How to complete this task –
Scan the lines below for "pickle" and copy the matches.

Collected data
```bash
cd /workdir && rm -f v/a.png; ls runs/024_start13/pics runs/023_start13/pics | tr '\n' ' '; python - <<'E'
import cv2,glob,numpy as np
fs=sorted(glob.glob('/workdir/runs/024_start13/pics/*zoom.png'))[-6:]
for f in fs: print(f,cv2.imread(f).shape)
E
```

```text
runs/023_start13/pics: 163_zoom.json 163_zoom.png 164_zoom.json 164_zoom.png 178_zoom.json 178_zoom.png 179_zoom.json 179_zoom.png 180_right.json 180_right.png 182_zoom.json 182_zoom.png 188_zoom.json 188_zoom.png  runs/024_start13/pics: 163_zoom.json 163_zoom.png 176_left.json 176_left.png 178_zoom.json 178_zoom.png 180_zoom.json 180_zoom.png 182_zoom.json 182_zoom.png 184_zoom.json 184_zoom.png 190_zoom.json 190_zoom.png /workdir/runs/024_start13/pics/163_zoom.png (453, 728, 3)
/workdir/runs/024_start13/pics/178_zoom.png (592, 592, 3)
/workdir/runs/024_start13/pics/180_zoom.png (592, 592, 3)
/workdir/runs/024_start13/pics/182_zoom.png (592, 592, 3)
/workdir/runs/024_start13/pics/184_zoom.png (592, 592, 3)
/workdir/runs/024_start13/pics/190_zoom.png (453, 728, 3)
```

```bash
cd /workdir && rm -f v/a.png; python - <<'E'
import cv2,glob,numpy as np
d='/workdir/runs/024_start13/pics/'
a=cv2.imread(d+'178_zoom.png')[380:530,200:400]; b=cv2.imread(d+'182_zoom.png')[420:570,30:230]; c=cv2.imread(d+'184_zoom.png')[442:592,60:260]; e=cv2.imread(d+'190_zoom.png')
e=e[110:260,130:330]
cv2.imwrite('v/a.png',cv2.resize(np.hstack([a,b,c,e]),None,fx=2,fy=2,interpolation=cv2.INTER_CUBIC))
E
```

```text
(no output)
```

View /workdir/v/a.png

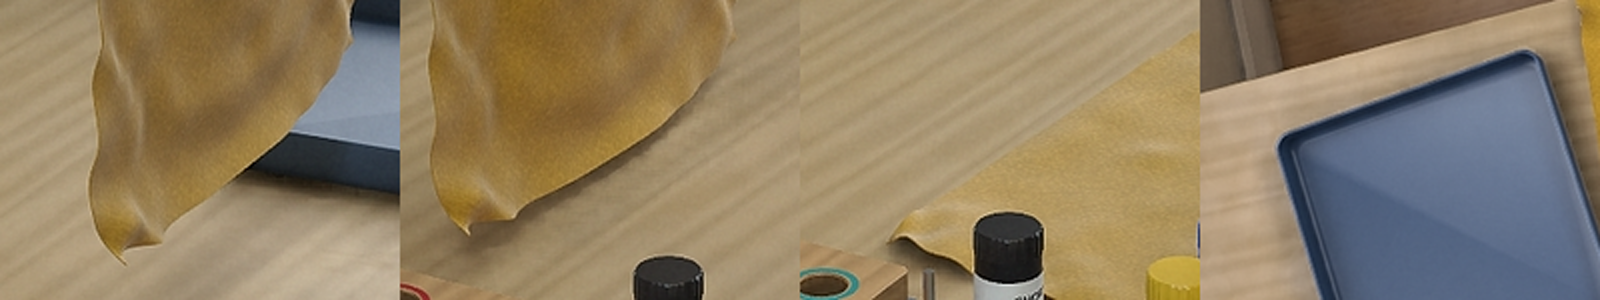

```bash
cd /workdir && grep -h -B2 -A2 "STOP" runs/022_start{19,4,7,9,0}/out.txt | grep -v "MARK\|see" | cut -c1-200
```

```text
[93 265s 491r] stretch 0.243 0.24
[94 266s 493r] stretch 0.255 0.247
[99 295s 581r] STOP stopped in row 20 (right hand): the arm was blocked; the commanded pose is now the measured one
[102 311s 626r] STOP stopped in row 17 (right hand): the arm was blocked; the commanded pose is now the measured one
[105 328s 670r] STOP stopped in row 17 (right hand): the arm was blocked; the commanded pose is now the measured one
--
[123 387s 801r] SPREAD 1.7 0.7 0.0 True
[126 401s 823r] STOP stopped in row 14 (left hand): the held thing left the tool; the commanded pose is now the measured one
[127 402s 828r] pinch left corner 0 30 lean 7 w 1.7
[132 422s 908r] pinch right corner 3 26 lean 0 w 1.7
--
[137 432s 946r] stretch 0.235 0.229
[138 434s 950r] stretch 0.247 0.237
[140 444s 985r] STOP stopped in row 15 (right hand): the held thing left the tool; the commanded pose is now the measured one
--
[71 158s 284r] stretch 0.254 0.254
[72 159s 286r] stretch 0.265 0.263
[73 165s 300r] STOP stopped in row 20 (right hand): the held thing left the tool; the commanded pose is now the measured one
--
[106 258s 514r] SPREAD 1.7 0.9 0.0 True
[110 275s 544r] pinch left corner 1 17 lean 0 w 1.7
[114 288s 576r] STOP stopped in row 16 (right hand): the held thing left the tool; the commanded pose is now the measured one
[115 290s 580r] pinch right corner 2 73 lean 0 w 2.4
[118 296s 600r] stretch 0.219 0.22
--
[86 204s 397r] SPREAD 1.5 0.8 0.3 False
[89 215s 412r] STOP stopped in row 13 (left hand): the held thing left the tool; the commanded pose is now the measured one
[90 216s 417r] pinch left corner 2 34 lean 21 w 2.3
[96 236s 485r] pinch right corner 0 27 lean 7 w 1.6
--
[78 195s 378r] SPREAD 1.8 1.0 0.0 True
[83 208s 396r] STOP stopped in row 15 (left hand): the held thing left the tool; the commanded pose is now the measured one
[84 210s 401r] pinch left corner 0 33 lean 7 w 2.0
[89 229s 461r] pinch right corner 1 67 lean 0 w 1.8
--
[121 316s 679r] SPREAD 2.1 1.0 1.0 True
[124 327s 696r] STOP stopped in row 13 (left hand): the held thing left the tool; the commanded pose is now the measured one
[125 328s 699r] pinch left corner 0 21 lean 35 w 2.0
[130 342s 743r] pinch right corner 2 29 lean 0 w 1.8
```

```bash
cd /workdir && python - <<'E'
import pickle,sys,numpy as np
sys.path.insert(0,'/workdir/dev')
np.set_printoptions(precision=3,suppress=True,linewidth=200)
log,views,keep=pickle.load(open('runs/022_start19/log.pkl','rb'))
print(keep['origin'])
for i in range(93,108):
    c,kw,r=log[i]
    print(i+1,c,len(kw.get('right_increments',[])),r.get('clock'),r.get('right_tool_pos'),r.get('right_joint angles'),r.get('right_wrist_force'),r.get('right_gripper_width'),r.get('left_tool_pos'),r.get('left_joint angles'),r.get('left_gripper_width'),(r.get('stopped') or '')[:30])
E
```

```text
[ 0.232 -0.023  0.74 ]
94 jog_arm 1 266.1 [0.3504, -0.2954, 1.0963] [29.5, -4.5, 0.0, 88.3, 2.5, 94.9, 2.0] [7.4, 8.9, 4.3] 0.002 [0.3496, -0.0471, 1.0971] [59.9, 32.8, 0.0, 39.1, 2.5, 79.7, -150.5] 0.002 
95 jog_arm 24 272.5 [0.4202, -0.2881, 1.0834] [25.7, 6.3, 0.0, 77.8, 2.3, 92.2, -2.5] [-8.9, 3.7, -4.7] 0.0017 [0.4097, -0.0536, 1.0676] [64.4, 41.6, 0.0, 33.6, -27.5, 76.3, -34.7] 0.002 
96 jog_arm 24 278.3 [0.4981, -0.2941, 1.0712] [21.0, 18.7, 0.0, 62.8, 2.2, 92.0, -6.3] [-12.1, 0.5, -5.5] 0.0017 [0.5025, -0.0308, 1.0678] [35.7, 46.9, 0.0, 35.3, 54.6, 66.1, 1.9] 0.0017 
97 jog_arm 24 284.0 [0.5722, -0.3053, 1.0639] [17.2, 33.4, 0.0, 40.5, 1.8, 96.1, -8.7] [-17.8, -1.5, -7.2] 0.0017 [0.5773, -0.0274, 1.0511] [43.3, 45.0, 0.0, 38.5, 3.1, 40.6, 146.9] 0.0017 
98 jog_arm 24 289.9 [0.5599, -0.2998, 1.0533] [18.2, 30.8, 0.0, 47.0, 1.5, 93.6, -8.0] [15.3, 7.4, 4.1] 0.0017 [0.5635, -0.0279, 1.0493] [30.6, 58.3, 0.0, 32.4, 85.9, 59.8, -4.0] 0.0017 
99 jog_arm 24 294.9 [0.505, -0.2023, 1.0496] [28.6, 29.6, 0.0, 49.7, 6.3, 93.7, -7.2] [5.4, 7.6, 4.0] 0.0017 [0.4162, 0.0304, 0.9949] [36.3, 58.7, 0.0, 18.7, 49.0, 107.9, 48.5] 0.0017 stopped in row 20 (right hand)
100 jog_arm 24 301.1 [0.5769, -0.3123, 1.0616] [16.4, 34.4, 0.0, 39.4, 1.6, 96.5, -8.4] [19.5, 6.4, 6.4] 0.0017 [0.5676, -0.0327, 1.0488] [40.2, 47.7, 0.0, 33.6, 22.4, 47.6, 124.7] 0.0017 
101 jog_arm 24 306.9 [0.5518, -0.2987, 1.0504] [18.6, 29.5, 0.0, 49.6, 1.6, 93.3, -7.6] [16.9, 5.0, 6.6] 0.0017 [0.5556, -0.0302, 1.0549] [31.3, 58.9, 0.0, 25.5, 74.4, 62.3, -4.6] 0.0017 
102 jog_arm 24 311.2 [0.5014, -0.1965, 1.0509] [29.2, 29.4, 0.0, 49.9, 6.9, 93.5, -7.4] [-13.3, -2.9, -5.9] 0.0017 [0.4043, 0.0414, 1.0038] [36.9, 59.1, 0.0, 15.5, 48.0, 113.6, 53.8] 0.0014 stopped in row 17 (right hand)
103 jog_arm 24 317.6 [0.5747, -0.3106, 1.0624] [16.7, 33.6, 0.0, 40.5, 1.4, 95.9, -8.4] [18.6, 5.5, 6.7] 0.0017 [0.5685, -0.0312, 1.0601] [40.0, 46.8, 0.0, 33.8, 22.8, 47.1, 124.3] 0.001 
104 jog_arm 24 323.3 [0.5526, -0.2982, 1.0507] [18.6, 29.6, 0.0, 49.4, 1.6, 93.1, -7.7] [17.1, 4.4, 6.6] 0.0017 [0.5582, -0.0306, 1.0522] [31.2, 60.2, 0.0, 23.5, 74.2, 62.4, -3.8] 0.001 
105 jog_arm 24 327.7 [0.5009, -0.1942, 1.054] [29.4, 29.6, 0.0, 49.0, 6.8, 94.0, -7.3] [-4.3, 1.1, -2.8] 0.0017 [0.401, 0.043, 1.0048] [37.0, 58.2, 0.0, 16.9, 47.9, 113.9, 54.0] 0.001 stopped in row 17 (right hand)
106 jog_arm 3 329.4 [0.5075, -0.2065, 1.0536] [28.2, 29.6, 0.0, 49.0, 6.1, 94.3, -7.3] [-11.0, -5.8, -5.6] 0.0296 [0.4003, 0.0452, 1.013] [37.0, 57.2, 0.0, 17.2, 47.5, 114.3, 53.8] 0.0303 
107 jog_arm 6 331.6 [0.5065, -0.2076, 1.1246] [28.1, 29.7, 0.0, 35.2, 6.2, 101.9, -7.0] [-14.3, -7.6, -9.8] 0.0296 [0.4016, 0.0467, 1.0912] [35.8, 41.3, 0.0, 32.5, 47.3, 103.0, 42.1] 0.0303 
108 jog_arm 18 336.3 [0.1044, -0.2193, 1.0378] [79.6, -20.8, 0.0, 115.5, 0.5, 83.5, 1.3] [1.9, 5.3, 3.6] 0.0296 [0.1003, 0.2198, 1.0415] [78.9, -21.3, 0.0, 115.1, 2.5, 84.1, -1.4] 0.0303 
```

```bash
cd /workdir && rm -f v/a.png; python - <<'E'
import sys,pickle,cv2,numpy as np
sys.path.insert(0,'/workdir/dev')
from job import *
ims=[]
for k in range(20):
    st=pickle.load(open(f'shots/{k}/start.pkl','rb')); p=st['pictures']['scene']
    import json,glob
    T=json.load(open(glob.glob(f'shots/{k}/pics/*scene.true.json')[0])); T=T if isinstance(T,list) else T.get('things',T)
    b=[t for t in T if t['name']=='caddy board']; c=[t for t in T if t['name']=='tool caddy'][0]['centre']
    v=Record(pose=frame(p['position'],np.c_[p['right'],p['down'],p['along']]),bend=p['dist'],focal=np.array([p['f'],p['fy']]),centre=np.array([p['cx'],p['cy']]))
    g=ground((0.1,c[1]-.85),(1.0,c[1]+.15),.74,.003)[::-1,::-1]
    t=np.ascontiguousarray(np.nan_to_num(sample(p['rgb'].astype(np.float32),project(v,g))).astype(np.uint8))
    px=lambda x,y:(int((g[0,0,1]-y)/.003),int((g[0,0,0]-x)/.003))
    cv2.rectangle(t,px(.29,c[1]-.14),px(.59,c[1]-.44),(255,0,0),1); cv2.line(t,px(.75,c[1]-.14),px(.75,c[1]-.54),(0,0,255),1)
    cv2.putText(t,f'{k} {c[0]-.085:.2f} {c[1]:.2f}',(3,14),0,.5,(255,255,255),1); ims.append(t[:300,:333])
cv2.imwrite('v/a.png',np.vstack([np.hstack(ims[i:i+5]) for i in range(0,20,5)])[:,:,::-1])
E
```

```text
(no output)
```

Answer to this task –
import pickle,sys,numpy as np
log,views,keep=pickle.load(open('runs/022_start19/log.pkl','rb'))
import sys,pickle,cv2,numpy as np
    st=pickle.load(open(f'shots/{k}/start.pkl','rb')); p=st['pictures']['scene']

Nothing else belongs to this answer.